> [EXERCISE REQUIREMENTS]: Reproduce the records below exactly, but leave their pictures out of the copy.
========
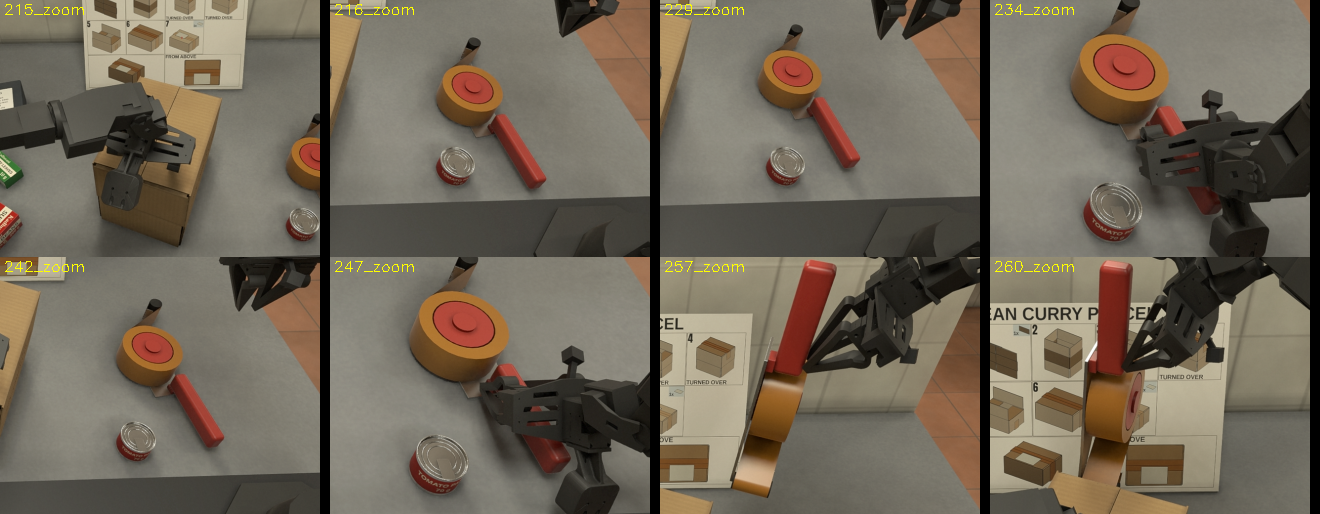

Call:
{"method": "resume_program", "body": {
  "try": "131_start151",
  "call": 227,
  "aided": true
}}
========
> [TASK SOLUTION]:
Call:
{"method": "resume_program", "body": {
  "try": "131_start151",
  "call": 227,
  "aided": true
}}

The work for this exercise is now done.